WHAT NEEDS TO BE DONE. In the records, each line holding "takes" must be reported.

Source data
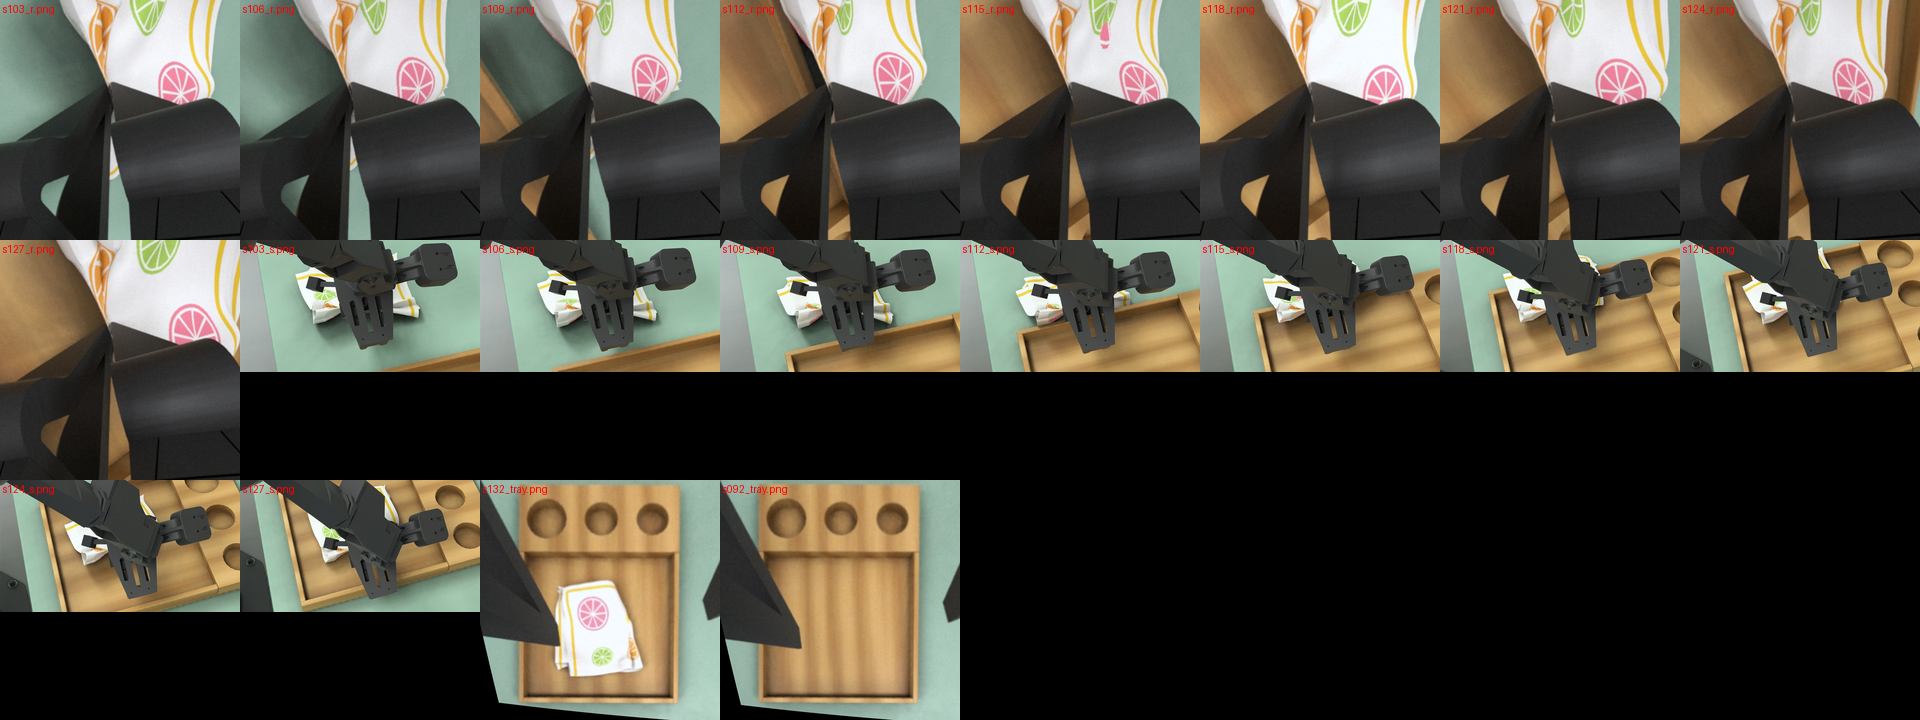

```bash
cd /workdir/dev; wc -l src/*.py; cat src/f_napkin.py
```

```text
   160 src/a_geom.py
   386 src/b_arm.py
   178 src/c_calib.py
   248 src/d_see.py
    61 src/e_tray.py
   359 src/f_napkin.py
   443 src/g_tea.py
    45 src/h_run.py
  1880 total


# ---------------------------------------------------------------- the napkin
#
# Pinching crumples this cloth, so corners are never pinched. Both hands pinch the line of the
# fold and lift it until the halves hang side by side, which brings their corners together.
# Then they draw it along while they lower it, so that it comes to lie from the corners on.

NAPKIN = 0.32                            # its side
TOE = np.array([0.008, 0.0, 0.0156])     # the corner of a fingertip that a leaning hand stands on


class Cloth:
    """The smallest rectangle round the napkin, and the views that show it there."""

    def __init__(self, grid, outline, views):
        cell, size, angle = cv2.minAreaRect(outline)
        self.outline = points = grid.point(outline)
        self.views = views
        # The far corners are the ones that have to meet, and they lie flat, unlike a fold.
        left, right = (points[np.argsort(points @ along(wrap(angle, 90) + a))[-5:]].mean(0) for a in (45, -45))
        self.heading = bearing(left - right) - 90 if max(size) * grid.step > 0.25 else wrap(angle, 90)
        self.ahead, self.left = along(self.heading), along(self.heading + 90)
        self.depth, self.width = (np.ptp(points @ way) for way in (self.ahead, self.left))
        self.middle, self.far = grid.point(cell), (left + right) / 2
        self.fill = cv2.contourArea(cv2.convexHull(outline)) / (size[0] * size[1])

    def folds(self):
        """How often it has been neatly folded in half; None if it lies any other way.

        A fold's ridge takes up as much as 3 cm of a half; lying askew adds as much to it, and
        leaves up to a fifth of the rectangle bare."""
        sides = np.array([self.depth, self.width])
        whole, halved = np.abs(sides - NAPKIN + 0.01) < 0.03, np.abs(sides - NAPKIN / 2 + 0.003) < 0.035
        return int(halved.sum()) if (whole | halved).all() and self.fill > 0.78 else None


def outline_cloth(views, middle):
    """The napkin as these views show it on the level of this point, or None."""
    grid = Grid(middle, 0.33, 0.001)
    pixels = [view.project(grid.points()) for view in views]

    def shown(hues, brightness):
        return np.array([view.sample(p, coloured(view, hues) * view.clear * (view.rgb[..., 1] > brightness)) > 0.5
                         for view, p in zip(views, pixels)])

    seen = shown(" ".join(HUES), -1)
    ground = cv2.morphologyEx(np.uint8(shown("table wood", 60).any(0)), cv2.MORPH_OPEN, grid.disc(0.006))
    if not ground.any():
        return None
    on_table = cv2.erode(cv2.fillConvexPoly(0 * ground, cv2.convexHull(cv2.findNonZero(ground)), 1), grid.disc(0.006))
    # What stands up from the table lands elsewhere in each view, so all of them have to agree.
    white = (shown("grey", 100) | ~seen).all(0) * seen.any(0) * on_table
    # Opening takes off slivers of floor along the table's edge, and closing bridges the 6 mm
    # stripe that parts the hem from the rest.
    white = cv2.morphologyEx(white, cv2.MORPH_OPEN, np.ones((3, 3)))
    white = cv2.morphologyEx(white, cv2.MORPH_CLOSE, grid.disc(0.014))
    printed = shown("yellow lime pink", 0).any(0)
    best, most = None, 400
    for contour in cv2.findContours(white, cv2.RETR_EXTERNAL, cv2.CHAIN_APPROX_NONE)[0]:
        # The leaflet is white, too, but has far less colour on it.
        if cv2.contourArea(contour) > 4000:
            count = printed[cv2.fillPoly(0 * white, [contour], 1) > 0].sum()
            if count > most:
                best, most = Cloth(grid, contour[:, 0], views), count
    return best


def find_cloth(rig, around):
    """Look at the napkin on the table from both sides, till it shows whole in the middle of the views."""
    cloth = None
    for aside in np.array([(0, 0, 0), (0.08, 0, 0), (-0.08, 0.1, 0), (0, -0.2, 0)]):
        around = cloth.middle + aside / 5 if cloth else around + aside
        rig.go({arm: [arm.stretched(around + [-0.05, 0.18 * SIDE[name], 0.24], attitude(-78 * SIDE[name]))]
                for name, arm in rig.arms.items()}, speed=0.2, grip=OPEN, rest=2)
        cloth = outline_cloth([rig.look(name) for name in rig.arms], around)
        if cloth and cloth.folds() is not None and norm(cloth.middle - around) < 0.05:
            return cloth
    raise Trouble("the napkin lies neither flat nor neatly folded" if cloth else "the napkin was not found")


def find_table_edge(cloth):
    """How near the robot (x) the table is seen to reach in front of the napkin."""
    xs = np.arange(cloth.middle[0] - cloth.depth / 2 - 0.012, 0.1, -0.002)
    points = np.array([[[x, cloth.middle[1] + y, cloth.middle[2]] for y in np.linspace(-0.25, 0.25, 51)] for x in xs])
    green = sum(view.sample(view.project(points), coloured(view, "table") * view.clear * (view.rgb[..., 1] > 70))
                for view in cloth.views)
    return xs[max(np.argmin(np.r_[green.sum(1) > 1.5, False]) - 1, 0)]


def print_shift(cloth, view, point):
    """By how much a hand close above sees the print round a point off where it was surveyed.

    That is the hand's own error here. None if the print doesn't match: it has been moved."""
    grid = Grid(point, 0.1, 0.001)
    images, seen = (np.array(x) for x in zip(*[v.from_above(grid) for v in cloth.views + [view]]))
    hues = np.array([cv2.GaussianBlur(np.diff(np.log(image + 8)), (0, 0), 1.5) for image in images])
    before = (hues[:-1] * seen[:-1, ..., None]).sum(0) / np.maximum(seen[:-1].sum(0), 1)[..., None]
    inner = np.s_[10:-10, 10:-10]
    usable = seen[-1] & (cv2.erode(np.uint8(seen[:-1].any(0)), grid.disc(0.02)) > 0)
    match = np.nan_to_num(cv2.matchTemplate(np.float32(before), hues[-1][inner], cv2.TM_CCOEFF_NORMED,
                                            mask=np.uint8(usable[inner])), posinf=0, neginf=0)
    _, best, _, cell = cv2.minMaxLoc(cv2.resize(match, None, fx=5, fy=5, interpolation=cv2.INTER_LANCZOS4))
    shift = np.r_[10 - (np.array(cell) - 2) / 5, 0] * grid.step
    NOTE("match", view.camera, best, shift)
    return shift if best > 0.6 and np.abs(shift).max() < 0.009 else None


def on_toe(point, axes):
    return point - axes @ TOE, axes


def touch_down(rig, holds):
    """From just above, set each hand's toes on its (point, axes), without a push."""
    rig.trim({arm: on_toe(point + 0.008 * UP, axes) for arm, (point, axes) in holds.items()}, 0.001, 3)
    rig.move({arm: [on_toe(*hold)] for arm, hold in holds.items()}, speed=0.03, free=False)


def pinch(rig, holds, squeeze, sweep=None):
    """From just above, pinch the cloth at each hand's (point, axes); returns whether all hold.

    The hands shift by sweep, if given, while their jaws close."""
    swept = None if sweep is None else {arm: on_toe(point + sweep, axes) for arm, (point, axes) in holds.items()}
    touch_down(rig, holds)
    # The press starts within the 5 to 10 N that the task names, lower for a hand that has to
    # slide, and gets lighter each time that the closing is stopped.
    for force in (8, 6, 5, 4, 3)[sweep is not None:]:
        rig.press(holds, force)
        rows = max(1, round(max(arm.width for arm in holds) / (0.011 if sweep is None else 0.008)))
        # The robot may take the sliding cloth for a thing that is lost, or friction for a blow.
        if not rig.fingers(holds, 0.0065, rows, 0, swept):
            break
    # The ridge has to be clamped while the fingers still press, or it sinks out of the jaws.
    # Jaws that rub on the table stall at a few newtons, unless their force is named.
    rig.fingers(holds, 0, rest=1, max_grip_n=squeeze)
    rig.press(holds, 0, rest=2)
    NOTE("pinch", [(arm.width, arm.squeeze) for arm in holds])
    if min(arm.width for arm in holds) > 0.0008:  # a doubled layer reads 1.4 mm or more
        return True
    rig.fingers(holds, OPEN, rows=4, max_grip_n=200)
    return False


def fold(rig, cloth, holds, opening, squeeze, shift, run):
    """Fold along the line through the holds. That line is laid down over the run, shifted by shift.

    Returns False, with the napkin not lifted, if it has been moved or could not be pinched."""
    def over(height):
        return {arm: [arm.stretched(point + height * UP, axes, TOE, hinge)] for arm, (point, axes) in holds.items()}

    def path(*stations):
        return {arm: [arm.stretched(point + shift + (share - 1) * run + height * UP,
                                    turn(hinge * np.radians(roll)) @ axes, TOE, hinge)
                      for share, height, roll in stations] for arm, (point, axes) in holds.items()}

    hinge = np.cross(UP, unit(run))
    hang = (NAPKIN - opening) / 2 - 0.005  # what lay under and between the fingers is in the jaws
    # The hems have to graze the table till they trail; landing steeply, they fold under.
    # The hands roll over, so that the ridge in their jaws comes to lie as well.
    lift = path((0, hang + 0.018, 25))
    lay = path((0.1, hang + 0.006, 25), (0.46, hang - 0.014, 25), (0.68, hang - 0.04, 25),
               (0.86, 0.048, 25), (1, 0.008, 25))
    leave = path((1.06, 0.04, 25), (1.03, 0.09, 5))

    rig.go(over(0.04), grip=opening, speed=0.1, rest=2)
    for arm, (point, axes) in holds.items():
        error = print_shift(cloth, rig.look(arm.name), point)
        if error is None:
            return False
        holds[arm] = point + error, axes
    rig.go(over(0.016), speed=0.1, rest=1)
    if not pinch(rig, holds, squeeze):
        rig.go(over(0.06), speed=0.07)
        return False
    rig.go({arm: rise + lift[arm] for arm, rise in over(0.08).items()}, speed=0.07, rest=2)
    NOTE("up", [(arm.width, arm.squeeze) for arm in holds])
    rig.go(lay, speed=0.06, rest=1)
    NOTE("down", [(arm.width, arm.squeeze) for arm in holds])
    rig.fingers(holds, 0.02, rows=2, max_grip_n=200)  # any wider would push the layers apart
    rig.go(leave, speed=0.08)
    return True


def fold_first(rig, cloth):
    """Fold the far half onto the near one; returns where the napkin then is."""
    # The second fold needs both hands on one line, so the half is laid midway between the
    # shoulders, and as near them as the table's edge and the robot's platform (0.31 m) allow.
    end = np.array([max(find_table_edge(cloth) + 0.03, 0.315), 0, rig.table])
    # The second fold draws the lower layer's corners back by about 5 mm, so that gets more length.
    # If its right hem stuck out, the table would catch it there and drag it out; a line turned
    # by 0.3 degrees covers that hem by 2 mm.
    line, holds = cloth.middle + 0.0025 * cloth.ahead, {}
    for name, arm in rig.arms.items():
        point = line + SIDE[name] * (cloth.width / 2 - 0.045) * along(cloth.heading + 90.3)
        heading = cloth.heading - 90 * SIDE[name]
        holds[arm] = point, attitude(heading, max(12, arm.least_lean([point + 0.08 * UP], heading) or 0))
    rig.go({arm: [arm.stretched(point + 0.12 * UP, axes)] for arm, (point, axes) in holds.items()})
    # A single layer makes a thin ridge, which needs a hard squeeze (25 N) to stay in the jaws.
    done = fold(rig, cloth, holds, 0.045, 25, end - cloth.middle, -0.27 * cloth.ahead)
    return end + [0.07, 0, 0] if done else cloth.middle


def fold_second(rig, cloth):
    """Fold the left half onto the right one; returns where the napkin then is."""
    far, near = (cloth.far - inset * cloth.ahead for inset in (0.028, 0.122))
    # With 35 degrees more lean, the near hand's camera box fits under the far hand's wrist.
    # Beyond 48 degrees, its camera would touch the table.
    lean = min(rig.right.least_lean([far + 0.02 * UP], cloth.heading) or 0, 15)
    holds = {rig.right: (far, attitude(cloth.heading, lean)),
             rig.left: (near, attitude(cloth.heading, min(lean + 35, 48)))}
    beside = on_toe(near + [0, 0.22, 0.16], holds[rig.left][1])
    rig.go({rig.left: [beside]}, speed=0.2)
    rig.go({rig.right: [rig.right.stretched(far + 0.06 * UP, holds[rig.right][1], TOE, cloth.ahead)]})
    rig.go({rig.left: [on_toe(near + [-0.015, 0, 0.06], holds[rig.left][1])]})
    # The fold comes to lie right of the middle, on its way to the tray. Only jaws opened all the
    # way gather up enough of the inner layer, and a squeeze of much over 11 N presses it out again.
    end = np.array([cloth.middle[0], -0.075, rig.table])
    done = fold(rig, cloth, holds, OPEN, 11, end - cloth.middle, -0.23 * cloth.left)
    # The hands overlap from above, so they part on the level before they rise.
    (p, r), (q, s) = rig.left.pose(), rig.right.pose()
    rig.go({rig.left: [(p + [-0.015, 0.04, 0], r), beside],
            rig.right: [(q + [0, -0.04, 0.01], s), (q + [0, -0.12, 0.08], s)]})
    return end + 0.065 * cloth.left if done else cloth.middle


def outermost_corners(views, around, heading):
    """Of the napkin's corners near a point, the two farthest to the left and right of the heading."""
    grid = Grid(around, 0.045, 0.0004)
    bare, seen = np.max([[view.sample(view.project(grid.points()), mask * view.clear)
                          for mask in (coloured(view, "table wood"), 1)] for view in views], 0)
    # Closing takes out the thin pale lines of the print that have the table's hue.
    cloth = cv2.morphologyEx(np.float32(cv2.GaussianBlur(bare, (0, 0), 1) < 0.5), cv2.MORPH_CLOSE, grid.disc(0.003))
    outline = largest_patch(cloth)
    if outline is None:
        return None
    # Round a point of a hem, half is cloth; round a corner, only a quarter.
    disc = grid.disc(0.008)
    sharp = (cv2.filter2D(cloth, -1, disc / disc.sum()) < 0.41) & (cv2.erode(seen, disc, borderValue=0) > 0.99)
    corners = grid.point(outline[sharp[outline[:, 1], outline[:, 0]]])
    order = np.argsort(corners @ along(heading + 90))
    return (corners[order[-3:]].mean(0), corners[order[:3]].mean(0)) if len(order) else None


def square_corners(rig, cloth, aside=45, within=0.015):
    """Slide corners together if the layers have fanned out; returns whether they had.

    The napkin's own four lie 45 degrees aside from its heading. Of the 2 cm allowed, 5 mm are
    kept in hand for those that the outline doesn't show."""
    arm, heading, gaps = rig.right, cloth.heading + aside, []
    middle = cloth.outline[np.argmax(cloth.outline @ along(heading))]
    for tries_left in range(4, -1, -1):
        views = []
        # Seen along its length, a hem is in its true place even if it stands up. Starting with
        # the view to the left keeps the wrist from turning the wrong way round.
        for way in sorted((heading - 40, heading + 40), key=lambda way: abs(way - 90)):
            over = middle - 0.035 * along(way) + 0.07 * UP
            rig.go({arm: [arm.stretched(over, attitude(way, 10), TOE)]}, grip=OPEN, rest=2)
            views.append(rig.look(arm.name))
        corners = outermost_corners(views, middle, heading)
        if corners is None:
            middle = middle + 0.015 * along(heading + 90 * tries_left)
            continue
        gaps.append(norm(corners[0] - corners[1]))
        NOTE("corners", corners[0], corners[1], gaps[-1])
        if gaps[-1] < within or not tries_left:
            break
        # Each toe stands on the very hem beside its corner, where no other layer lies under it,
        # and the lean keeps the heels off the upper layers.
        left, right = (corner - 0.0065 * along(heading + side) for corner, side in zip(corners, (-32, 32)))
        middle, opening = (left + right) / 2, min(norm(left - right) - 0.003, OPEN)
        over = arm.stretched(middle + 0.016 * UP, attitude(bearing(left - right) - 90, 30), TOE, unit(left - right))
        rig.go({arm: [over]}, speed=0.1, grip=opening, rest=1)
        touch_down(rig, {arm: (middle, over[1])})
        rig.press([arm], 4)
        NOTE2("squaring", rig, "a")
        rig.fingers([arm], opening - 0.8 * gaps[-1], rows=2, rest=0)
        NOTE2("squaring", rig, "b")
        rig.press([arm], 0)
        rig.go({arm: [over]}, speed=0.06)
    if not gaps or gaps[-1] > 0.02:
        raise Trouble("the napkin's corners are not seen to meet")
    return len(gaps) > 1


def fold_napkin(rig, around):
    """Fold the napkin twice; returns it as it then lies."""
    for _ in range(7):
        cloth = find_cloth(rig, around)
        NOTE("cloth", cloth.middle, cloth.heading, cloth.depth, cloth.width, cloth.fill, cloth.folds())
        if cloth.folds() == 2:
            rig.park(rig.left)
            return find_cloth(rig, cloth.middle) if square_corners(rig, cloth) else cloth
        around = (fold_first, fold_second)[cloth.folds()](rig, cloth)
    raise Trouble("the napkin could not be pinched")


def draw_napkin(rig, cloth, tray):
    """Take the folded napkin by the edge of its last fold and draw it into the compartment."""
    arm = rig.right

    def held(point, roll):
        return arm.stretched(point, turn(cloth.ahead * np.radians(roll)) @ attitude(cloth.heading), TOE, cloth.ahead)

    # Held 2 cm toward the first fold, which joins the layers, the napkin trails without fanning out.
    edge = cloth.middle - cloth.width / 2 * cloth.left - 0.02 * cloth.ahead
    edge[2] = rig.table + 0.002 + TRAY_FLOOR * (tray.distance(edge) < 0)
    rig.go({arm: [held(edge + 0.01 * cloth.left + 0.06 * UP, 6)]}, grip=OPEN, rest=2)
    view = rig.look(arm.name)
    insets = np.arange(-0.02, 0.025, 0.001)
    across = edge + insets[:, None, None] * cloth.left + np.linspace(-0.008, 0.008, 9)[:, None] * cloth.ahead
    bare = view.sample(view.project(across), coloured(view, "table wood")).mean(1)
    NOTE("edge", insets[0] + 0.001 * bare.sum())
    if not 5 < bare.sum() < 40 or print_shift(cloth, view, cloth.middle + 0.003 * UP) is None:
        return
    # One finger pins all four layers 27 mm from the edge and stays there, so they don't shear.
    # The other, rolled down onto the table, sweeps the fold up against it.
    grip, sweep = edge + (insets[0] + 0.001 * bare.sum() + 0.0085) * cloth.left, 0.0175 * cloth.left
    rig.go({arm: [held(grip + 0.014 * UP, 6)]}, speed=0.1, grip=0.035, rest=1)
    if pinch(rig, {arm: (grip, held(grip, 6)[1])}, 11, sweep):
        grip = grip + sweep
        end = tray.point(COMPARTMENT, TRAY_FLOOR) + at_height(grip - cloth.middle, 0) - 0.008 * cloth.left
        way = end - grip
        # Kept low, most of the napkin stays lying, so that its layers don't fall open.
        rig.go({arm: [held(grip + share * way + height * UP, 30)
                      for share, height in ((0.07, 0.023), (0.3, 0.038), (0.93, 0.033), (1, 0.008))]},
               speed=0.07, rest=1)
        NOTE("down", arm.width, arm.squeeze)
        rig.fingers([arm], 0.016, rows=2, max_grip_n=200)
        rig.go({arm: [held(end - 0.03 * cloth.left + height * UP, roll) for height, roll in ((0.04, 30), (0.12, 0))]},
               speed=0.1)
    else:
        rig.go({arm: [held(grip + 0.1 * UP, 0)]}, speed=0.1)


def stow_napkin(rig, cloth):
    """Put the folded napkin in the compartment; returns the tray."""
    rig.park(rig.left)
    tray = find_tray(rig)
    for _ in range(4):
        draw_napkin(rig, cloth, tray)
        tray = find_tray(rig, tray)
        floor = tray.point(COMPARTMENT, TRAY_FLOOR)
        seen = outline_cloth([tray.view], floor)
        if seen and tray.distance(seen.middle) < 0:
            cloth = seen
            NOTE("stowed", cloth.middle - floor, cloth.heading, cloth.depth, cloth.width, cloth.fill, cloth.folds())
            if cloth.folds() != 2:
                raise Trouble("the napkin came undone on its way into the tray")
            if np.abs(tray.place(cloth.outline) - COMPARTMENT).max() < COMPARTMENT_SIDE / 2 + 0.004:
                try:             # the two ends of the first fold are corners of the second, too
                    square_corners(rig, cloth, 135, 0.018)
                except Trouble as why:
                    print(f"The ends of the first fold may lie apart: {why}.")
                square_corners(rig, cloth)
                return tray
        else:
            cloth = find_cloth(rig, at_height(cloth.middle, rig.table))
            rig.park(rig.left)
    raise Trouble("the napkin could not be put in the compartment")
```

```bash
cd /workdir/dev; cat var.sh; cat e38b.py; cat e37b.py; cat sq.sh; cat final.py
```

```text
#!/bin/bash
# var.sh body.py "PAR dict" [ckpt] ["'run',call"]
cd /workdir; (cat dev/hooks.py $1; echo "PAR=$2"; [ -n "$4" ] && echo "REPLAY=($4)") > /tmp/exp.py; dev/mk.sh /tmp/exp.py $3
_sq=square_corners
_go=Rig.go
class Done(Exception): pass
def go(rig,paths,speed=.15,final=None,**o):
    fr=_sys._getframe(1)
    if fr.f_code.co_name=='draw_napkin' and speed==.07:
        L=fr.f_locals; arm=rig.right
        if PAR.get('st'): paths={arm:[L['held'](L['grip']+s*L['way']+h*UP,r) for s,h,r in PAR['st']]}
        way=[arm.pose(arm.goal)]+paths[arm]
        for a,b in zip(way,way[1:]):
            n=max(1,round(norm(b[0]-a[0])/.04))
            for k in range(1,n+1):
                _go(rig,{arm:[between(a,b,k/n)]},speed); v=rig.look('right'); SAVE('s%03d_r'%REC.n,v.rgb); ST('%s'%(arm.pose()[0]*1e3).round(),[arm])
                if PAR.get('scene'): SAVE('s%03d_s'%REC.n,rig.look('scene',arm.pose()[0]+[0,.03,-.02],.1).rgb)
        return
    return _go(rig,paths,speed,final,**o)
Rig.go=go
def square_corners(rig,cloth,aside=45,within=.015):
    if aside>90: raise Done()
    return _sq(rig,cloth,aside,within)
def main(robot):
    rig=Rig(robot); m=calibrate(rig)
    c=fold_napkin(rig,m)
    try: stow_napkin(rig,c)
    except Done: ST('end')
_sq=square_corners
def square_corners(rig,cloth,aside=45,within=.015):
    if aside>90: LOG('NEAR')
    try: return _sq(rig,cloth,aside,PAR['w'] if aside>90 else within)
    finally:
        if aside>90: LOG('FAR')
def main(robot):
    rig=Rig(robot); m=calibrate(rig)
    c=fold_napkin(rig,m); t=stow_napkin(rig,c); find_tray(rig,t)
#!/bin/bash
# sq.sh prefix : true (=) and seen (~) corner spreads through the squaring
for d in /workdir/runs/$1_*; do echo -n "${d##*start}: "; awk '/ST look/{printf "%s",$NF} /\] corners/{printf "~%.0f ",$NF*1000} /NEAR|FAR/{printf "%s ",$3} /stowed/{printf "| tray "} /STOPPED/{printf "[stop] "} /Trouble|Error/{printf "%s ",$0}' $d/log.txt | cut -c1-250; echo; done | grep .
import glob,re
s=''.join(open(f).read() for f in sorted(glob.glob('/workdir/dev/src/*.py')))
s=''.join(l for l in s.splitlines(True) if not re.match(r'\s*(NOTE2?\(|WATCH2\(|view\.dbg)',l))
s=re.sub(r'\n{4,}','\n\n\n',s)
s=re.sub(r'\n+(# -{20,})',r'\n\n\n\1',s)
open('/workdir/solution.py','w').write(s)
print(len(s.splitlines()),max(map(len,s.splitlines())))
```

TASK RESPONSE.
        A fold's ridge takes up as much as 3 cm of a half; lying askew adds as much to it, and
    # Opening takes off slivers of floor along the table's edge, and closing bridges the 6 mm
    # Closing takes out the thin pale lines of the print that have the table's hue.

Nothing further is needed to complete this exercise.